Interview Frédéric Martel : « La plupart des actions culturelles de Nicolas Sarkozy seront à abolir »
Vous ouvrez votre ouvrage en affirmant que la culture est le « péché originel » du sarkozysme. Pouvez-vous l’expliquer ?
F.M. : Je considère que le terme “culture” ne doit pas être pris au sens très strict. Ce n’est pas seulement la politique culturel, ou même les goûts du président Sarkozy dans ce domaine. Cela renvoie à une notion beaucoup plus large, qui recouvre ses valeurs, son niveau d’éducation, son rapport à l’école, sa connaissance des intellectuels et des débats d’idées. Tout cela me parait être très central dans une élection, ainsi que dans la manière avec laquelle le président va se positionner.
En cela, oui, je pense que la culture est le péché originel du sarkozysme. Dès le début de son quinquennat, Sarkozy a voulu rompre avec tous les codes, avec le “catéchisme” culturel et le modèle intellectuel français. Cette rupture est un choix très profond, qui nécessite de savoir ce que l’on fait, et y rester fidèle. Il faut savoir assumer sur la durée ces choix-là.

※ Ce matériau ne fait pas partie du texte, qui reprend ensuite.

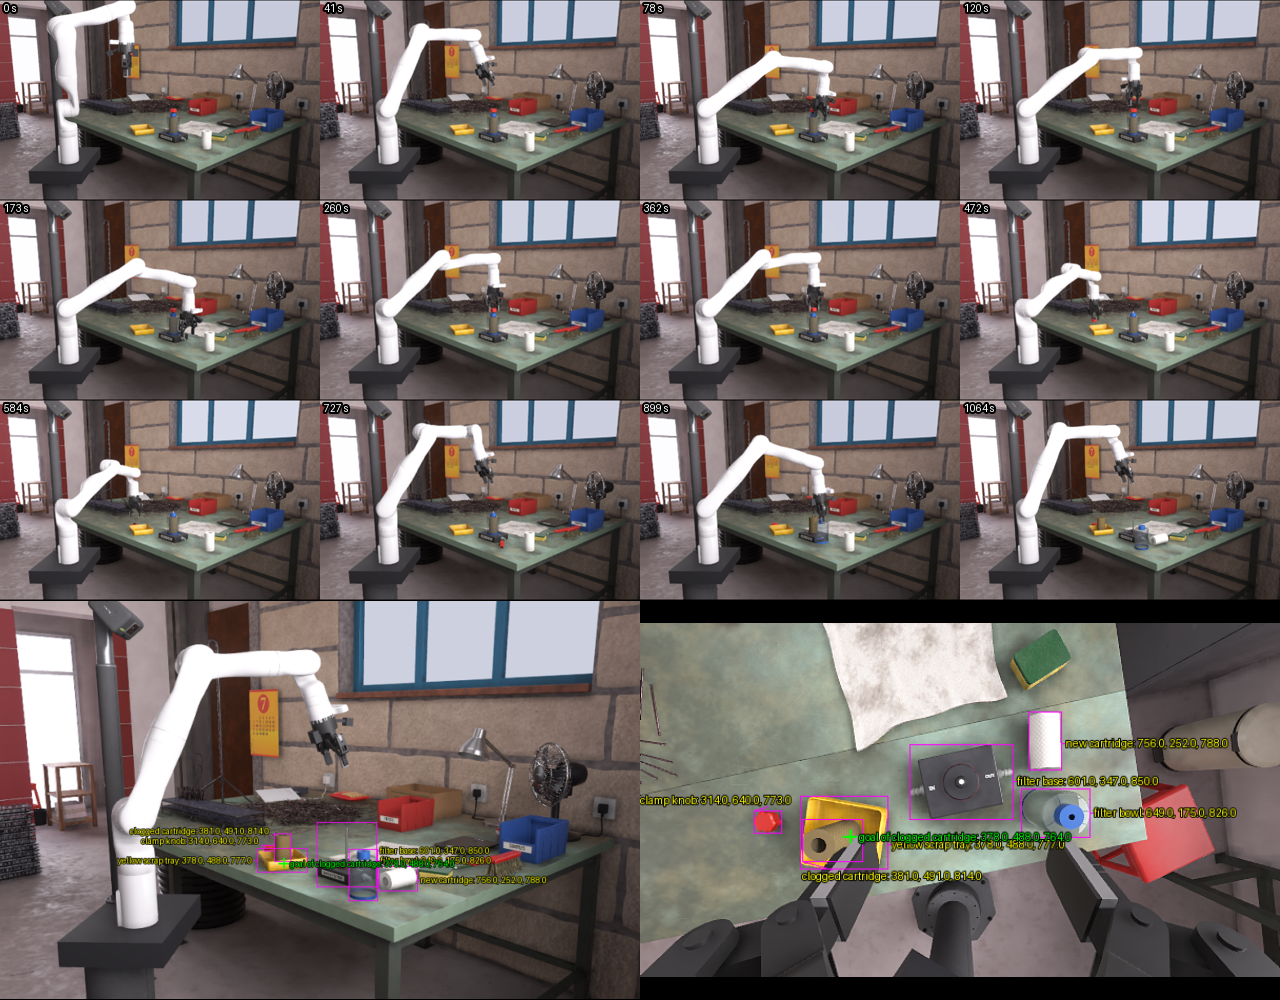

Or, cette rupture n’a eu lieu que sur des mots, sur la durée il n’en reste presque rien. Cela ne sert à rien de rompre avec La princesse de Clèves et Jean-Marie Bigard pour terminer comme lecteur du Génie du christianisme.

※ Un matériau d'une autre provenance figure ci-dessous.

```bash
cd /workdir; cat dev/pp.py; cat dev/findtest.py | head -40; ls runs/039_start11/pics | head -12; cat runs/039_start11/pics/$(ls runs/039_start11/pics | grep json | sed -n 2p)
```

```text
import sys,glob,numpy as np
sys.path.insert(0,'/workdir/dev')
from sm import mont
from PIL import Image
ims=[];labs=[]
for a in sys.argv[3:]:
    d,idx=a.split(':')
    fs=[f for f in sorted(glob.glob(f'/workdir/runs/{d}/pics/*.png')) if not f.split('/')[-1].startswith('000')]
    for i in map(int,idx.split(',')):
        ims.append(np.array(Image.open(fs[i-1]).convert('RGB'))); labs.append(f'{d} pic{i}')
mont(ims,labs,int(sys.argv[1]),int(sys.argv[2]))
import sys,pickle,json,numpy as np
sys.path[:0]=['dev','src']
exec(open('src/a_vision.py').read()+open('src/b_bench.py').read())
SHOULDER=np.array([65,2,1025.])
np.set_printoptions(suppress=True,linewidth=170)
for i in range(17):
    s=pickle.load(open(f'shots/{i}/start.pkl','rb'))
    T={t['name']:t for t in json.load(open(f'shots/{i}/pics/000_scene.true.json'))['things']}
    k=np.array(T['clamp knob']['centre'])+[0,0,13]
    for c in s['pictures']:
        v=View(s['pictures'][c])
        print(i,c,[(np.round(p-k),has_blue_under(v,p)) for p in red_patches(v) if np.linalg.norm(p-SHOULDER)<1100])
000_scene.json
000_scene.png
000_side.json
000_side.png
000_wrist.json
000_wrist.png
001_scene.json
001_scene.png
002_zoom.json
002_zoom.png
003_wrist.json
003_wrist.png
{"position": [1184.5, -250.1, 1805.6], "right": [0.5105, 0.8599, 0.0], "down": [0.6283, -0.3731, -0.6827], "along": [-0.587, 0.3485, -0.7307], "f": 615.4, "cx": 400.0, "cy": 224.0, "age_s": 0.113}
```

Selon vous, le “sarkozysme culturel” obéit à un “système” composé d’artistes, médias et communicants. En quoi est-il singulier dans la Ve République ?
F.M. : La France a eu des présidents peu cultivés, très cultivés, ayant une culture très originale, pour citer dans le désordre Pompidou, Giscard, Chirac et Mitterrand, mais on a jamais eu de président qui, comme Sarkozy, pouvait dire tout et son contraire, changer d’idées et de culture comme de chemise, pour se retrouver avec une inconsistance et une absence de continuité totales. Comme le dit dans mon livre Emmanuelle Mignon, l’ancienne directrice de cabinet de Sarkozy, il manque totalement de “colonne vertébrale” en matière culturelle.
Votre ouvrage est construit à la manière des “J’aime / J’aime pas” des réseaux sociaux. Pourquoi ce choix ?
F.M. : C’est la première fois que je m’attaque à une sorte de pamphlet, qui n’était pas jusqu’alors mon mode naturel d’écriture. J’aime surtout les enquêtes longues et internationales, de terrain. Ce livre s’en distingue, car il est aussi plus rapide, alors que mes précédents ouvrages étaient beaucoup plus longs. De ce point de vue, Mainstream était un livre sur la culture grand public, ce qui est très important pour quelqu’un qui veut être élu. Je trouvais donc cohérent de m’attaquer à ce sujet.
Sur le plan de la forme, j’ai mené depuis plusieurs années un travail approfondi sur les blogs, dans des articles, à la radio, sur l’actualité su sarkozysme culturel. Il m’est alors apparu utile, pour moi et je l’espère pour ceux qui me liront, de dire sous une forme un peu plus engagée que dans mes précédents ouvrages, ce qui s’est passé depuis cinq ans en matière de culture sous Sarkozy, mais aussi de laisser entrevoir comment le président allait tenter de se faire réélire en 2012 en utilisant aussi, pas seulement mais aussi, la culture, le débat d’idées, son rapport aux médias et sa forme de communication.